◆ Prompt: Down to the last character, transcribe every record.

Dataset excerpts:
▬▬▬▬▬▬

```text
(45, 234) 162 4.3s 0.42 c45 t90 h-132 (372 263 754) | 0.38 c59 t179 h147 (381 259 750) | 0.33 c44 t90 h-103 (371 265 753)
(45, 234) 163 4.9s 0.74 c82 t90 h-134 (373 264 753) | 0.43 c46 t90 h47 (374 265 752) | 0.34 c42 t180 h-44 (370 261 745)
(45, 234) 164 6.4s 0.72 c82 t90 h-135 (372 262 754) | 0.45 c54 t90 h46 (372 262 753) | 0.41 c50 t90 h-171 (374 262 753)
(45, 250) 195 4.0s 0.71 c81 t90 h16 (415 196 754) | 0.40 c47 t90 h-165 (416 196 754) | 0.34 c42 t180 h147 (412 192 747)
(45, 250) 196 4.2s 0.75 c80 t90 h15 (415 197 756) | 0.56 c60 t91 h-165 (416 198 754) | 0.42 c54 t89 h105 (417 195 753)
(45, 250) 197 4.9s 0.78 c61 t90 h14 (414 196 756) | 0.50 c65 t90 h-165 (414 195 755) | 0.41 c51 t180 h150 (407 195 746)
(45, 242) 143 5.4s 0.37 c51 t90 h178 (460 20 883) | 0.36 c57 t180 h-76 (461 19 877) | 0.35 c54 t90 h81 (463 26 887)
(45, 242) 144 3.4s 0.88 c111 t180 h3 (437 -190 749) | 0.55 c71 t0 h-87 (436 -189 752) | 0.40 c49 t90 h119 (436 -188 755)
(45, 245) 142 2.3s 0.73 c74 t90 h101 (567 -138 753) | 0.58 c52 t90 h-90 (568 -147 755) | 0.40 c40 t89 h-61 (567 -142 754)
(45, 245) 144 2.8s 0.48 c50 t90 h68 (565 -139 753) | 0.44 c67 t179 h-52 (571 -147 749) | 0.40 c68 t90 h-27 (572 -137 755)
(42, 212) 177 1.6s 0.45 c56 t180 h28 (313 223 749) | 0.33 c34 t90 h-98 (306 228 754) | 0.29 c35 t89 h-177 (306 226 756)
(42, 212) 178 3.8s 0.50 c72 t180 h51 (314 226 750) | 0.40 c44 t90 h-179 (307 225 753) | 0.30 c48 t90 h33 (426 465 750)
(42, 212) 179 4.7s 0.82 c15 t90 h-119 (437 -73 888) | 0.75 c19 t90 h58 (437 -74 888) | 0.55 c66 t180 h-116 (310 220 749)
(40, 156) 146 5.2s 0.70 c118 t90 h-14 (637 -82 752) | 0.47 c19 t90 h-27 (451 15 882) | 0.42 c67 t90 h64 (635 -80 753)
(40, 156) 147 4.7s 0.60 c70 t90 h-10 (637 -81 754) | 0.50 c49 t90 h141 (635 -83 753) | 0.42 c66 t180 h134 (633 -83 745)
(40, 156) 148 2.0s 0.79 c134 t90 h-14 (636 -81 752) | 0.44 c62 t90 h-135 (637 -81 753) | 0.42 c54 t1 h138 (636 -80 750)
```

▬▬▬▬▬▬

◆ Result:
```text
(45, 234) 162 4.3s 0.42 c45 t90 h-132 (372 263 754) | 0.38 c59 t179 h147 (381 259 750) | 0.33 c44 t90 h-103 (371 265 753)
(45, 234) 163 4.9s 0.74 c82 t90 h-134 (373 264 753) | 0.43 c46 t90 h47 (374 265 752) | 0.34 c42 t180 h-44 (370 261 745)
(45, 234) 164 6.4s 0.72 c82 t90 h-135 (372 262 754) | 0.45 c54 t90 h46 (372 262 753) | 0.41 c50 t90 h-171 (374 262 753)
(45, 250) 195 4.0s 0.71 c81 t90 h16 (415 196 754) | 0.40 c47 t90 h-165 (416 196 754) | 0.34 c42 t180 h147 (412 192 747)
(45, 250) 196 4.2s 0.75 c80 t90 h15 (415 197 756) | 0.56 c60 t91 h-165 (416 198 754) | 0.42 c54 t89 h105 (417 195 753)
(45, 250) 197 4.9s 0.78 c61 t90 h14 (414 196 756) | 0.50 c65 t90 h-165 (414 195 755) | 0.41 c51 t180 h150 (407 195 746)
(45, 242) 143 5.4s 0.37 c51 t90 h178 (460 20 883) | 0.36 c57 t180 h-76 (461 19 877) | 0.35 c54 t90 h81 (463 26 887)
(45, 242) 144 3.4s 0.88 c111 t180 h3 (437 -190 749) | 0.55 c71 t0 h-87 (436 -189 752) | 0.40 c49 t90 h119 (436 -188 755)
(45, 245) 142 2.3s 0.73 c74 t90 h101 (567 -138 753) | 0.58 c52 t90 h-90 (568 -147 755) | 0.40 c40 t89 h-61 (567 -142 754)
(45, 245) 144 2.8s 0.48 c50 t90 h68 (565 -139 753) | 0.44 c67 t179 h-52 (571 -147 749) | 0.40 c68 t90 h-27 (572 -137 755)
(42, 212) 177 1.6s 0.45 c56 t180 h28 (313 223 749) | 0.33 c34 t90 h-98 (306 228 754) | 0.29 c35 t89 h-177 (306 226 756)
(42, 212) 178 3.8s 0.50 c72 t180 h51 (314 226 750) | 0.40 c44 t90 h-179 (307 225 753) | 0.30 c48 t90 h33 (426 465 750)
(42, 212) 179 4.7s 0.82 c15 t90 h-119 (437 -73 888) | 0.75 c19 t90 h58 (437 -74 888) | 0.55 c66 t180 h-116 (310 220 749)
(40, 156) 146 5.2s 0.70 c118 t90 h-14 (637 -82 752) | 0.47 c19 t90 h-27 (451 15 882) | 0.42 c67 t90 h64 (635 -80 753)
(40, 156) 147 4.7s 0.60 c70 t90 h-10 (637 -81 754) | 0.50 c49 t90 h141 (635 -83 753) | 0.42 c66 t180 h134 (633 -83 745)
(40, 156) 148 2.0s 0.79 c134 t90 h-14 (636 -81 752) | 0.44 c62 t90 h-135 (637 -81 753) | 0.42 c54 t1 h138 (636 -80 750)
```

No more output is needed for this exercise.